Reguarding kinda reminds me of havening. It’s kinda my new favorite word. Then again, maybe it was a honest typo. I have done much worse in the past (and on this very blog). Still, I can’t help but thing I had the famous George in my class and I didn’t even know it.

Some of my students apparently subscribe to the “punctuation inhibits communication” school of thought:

hello quick question for the hw 2 is it due next class

Careful analysis, tells me that this would have made perfect sense as an IM or a text message. Think about it for a second and the places where one would hit enter will become obvious. It seems that the art of writing email is slowly forgotten by the generation of people who use IM exclusively.

Then again, I wish all the letters I get were this coherent. For example, look at this one (reproduced complete with the weird spacing and etc..):

Hi prof on may 7 at 23:45 after the class I send my hw thru d
        But today today i checked my grades and i didn’t any grades for     it then I check m the file which i
      i send it to u It didn’t’ say that u received it the file.( i don’t know maybe i could submit it rite way or?
   well anyways i am resending it.

I’m not sure what was going on in there, but I guess the gist of this message is that the person is re-submitting their homework because they didn’t see their grade listed in the LMS. It took me a while to figure this out, but the last sentence is the key.

Btw, there is a lesson I have learned over time – if I add a new assignment in the online grade book but do not put the grades right away, I get students trying to re-submit their work thinking it didn’t go through or that I somehow missed it.

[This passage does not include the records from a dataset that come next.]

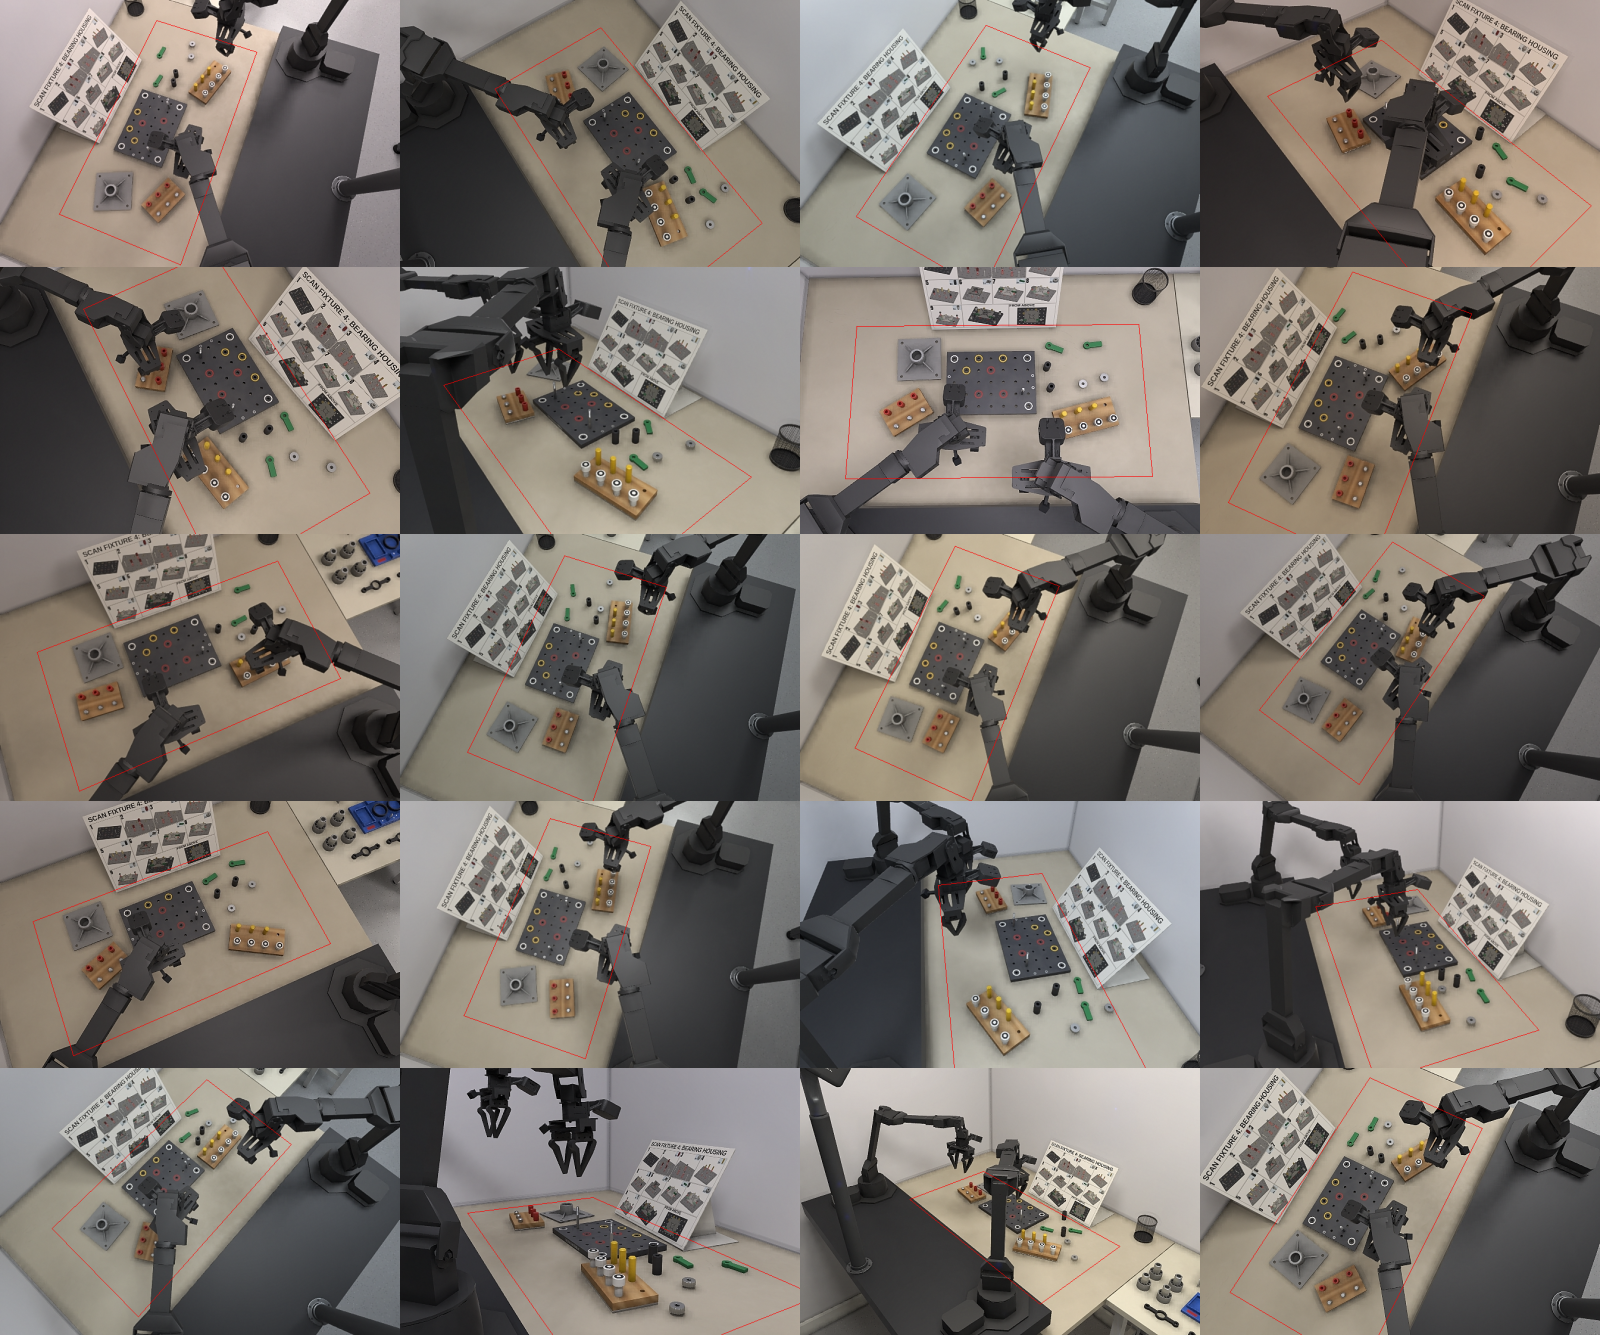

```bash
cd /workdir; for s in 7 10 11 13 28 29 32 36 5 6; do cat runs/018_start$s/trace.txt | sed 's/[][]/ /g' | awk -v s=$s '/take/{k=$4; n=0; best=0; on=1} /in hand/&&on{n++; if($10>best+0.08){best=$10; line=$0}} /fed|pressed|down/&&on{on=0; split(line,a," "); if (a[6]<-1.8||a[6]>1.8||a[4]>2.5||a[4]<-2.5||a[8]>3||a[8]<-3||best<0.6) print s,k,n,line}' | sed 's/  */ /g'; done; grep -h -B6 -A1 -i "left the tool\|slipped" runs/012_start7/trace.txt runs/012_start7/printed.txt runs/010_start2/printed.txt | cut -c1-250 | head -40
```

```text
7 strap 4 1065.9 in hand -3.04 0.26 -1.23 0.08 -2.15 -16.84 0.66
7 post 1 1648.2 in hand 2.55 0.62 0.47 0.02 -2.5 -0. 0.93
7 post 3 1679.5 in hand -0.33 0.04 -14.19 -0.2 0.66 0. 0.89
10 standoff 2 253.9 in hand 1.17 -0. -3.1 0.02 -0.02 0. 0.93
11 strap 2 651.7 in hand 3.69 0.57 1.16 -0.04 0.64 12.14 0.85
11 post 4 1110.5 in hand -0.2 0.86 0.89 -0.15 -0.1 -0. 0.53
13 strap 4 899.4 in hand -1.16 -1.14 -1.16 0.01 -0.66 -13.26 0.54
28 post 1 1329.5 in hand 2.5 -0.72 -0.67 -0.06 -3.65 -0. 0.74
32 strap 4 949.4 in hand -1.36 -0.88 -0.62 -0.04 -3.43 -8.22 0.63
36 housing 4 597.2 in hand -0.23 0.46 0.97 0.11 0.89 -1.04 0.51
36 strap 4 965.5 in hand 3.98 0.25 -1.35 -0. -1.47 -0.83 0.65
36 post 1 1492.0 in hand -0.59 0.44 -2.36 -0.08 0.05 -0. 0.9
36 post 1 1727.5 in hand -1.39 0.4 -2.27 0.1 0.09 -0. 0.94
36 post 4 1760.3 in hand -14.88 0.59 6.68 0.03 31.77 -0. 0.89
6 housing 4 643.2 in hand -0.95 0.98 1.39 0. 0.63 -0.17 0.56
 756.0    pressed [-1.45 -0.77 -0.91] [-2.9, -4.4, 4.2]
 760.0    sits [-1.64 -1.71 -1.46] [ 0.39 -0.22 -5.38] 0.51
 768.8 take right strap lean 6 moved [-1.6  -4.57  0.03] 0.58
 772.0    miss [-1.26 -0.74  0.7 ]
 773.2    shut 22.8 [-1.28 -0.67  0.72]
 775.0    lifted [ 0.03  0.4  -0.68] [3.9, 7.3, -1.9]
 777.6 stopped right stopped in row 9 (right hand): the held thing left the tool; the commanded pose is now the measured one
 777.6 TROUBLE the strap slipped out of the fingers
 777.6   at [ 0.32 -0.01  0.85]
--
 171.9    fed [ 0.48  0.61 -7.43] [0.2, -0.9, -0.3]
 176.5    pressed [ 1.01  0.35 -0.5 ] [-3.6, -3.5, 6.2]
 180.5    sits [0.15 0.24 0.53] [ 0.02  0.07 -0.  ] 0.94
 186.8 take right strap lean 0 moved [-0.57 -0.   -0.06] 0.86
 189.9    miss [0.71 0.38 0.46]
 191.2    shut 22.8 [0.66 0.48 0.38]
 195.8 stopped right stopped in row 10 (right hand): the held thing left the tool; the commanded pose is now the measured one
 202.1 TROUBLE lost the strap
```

It’s even better when I add a project that I didn’t assign yet in there. I get few dozen emails with people begging me to email them the instructions because they never got the handout them in class. These days I don’t add anything to the online grade book until I have graded it. :P

Sometimes I just can’t tell what an email is about. I found one like this in my mailbox last semester and I could not figure out how to respond:

Hello, professor….I completed lab was an able to do so at home because i do did not windows 2007. So i completed in the comp. lab on campus.

Did he complete the lab? I think my response went something among the lines of “Thats ok. Let me know if you can’t submit it before the deadline”.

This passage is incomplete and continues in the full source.